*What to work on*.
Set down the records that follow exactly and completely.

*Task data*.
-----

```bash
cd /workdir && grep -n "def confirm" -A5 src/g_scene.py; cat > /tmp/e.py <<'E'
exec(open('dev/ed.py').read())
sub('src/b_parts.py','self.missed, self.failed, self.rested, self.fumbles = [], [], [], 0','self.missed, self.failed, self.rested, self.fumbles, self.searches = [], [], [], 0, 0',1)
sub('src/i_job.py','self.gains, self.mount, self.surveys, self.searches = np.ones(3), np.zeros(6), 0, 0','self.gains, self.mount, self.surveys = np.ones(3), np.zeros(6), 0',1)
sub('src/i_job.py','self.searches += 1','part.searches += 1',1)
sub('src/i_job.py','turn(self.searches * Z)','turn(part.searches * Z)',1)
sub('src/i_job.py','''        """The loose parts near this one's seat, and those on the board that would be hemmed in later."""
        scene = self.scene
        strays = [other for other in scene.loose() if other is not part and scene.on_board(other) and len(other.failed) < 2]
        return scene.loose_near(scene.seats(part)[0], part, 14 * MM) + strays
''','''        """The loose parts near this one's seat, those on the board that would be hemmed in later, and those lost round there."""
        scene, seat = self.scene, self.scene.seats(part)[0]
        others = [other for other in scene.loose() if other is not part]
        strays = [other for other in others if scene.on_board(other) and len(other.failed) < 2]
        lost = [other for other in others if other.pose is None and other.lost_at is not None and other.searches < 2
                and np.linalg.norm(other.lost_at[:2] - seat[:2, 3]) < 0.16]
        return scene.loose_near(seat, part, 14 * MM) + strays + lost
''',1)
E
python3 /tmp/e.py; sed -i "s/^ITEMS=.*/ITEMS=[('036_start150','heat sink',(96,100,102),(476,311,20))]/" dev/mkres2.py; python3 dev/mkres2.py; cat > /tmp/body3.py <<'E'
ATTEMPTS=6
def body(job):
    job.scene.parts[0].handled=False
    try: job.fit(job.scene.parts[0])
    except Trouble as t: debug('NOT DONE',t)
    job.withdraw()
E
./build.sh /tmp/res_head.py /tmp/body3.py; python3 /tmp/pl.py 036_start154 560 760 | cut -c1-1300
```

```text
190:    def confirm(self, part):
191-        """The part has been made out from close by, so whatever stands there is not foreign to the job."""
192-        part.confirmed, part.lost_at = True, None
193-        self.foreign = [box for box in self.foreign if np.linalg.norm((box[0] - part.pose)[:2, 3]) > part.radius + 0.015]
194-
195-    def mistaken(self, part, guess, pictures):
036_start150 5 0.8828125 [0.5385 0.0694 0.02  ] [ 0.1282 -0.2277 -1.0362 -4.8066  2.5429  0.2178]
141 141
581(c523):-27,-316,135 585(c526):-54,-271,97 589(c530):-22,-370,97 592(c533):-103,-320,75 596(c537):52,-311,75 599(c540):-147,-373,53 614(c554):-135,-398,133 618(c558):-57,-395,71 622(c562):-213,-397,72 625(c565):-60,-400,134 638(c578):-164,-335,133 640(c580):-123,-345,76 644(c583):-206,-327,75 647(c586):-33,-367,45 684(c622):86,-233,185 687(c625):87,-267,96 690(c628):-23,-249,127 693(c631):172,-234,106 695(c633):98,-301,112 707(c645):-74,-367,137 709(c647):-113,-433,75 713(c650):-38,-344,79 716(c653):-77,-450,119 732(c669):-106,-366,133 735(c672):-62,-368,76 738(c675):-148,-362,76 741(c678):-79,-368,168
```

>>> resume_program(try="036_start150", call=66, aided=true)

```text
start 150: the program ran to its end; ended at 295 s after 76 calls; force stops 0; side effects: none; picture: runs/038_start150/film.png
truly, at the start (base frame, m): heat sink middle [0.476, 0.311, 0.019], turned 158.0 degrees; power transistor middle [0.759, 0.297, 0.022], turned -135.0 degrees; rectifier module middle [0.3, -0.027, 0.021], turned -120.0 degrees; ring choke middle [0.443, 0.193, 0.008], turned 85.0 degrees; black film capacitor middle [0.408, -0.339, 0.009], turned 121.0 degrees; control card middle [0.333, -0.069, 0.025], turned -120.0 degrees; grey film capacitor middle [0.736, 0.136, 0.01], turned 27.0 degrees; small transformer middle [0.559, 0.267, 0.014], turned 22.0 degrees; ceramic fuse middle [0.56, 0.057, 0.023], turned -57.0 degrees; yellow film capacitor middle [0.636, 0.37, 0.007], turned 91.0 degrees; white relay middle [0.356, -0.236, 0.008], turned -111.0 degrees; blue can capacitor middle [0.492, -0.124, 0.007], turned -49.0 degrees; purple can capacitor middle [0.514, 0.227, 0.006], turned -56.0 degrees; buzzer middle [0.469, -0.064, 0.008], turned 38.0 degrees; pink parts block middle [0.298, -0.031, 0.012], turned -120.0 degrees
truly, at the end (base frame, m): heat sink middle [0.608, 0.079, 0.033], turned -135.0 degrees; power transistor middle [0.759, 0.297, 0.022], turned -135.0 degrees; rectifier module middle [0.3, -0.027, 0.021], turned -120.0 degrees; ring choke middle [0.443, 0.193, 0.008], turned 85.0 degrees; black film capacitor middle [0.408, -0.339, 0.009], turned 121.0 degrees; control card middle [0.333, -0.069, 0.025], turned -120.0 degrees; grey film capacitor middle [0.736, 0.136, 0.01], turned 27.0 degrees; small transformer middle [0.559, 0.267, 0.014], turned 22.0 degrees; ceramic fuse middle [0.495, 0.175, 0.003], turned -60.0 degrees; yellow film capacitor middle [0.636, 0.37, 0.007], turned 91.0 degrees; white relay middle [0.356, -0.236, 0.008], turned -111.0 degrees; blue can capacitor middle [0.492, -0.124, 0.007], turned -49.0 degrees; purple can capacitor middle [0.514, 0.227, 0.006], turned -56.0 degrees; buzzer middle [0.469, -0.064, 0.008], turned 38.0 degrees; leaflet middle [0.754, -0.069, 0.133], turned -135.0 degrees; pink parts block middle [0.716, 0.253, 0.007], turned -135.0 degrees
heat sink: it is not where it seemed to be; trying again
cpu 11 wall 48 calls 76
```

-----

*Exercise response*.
```bash
cd /workdir && grep -n "def confirm" -A5 src/g_scene.py; cat > /tmp/e.py <<'E'
exec(open('dev/ed.py').read())
sub('src/b_parts.py','self.missed, self.failed, self.rested, self.fumbles = [], [], [], 0','self.missed, self.failed, self.rested, self.fumbles, self.searches = [], [], [], 0, 0',1)
sub('src/i_job.py','self.gains, self.mount, self.surveys, self.searches = np.ones(3), np.zeros(6), 0, 0','self.gains, self.mount, self.surveys = np.ones(3), np.zeros(6), 0',1)
sub('src/i_job.py','self.searches += 1','part.searches += 1',1)
sub('src/i_job.py','turn(self.searches * Z)','turn(part.searches * Z)',1)
sub('src/i_job.py','''        """The loose parts near this one's seat, and those on the board that would be hemmed in later."""
        scene = self.scene
        strays = [other for other in scene.loose() if other is not part and scene.on_board(other) and len(other.failed) < 2]
        return scene.loose_near(scene.seats(part)[0], part, 14 * MM) + strays
''','''        """The loose parts near this one's seat, those on the board that would be hemmed in later, and those lost round there."""
        scene, seat = self.scene, self.scene.seats(part)[0]
        others = [other for other in scene.loose() if other is not part]
        strays = [other for other in others if scene.on_board(other) and len(other.failed) < 2]
        lost = [other for other in others if other.pose is None and other.lost_at is not None and other.searches < 2
                and np.linalg.norm(other.lost_at[:2] - seat[:2, 3]) < 0.16]
        return scene.loose_near(seat, part, 14 * MM) + strays + lost
''',1)
E
python3 /tmp/e.py; sed -i "s/^ITEMS=.*/ITEMS=[('036_start150','heat sink',(96,100,102),(476,311,20))]/" dev/mkres2.py; python3 dev/mkres2.py; cat > /tmp/body3.py <<'E'
ATTEMPTS=6
def body(job):
    job.scene.parts[0].handled=False
    try: job.fit(job.scene.parts[0])
    except Trouble as t: debug('NOT DONE',t)
    job.withdraw()
E
./build.sh /tmp/res_head.py /tmp/body3.py; python3 /tmp/pl.py 036_start154 560 760 | cut -c1-1300
```

```text
190:    def confirm(self, part):
191-        """The part has been made out from close by, so whatever stands there is not foreign to the job."""
192-        part.confirmed, part.lost_at = True, None
193-        self.foreign = [box for box in self.foreign if np.linalg.norm((box[0] - part.pose)[:2, 3]) > part.radius + 0.015]
194-
195-    def mistaken(self, part, guess, pictures):
036_start150 5 0.8828125 [0.5385 0.0694 0.02  ] [ 0.1282 -0.2277 -1.0362 -4.8066  2.5429  0.2178]
141 141
581(c523):-27,-316,135 585(c526):-54,-271,97 589(c530):-22,-370,97 592(c533):-103,-320,75 596(c537):52,-311,75 599(c540):-147,-373,53 614(c554):-135,-398,133 618(c558):-57,-395,71 622(c562):-213,-397,72 625(c565):-60,-400,134 638(c578):-164,-335,133 640(c580):-123,-345,76 644(c583):-206,-327,75 647(c586):-33,-367,45 684(c622):86,-233,185 687(c625):87,-267,96 690(c628):-23,-249,127 693(c631):172,-234,106 695(c633):98,-301,112 707(c645):-74,-367,137 709(c647):-113,-433,75 713(c650):-38,-344,79 716(c653):-77,-450,119 732(c669):-106,-366,133 735(c672):-62,-368,76 738(c675):-148,-362,76 741(c678):-79,-368,168
```

>>> resume_program(try="036_start150", call=66, aided=true)

```text
start 150: the program ran to its end; ended at 295 s after 76 calls; force stops 0; side effects: none; picture: runs/038_start150/film.png
truly, at the start (base frame, m): heat sink middle [0.476, 0.311, 0.019], turned 158.0 degrees; power transistor middle [0.759, 0.297, 0.022], turned -135.0 degrees; rectifier module middle [0.3, -0.027, 0.021], turned -120.0 degrees; ring choke middle [0.443, 0.193, 0.008], turned 85.0 degrees; black film capacitor middle [0.408, -0.339, 0.009], turned 121.0 degrees; control card middle [0.333, -0.069, 0.025], turned -120.0 degrees; grey film capacitor middle [0.736, 0.136, 0.01], turned 27.0 degrees; small transformer middle [0.559, 0.267, 0.014], turned 22.0 degrees; ceramic fuse middle [0.56, 0.057, 0.023], turned -57.0 degrees; yellow film capacitor middle [0.636, 0.37, 0.007], turned 91.0 degrees; white relay middle [0.356, -0.236, 0.008], turned -111.0 degrees; blue can capacitor middle [0.492, -0.124, 0.007], turned -49.0 degrees; purple can capacitor middle [0.514, 0.227, 0.006], turned -56.0 degrees; buzzer middle [0.469, -0.064, 0.008], turned 38.0 degrees; pink parts block middle [0.298, -0.031, 0.012], turned -120.0 degrees
truly, at the end (base frame, m): heat sink middle [0.608, 0.079, 0.033], turned -135.0 degrees; power transistor middle [0.759, 0.297, 0.022], turned -135.0 degrees; rectifier module middle [0.3, -0.027, 0.021], turned -120.0 degrees; ring choke middle [0.443, 0.193, 0.008], turned 85.0 degrees; black film capacitor middle [0.408, -0.339, 0.009], turned 121.0 degrees; control card middle [0.333, -0.069, 0.025], turned -120.0 degrees; grey film capacitor middle [0.736, 0.136, 0.01], turned 27.0 degrees; small transformer middle [0.559, 0.267, 0.014], turned 22.0 degrees; ceramic fuse middle [0.495, 0.175, 0.003], turned -60.0 degrees; yellow film capacitor middle [0.636, 0.37, 0.007], turned 91.0 degrees; white relay middle [0.356, -0.236, 0.008], turned -111.0 degrees; blue can capacitor middle [0.492, -0.124, 0.007], turned -49.0 degrees; purple can capacitor middle [0.514, 0.227, 0.006], turned -56.0 degrees; buzzer middle [0.469, -0.064, 0.008], turned 38.0 degrees; leaflet middle [0.754, -0.069, 0.133], turned -135.0 degrees; pink parts block middle [0.716, 0.253, 0.007], turned -135.0 degrees
heat sink: it is not where it seemed to be; trying again
cpu 11 wall 48 calls 76
```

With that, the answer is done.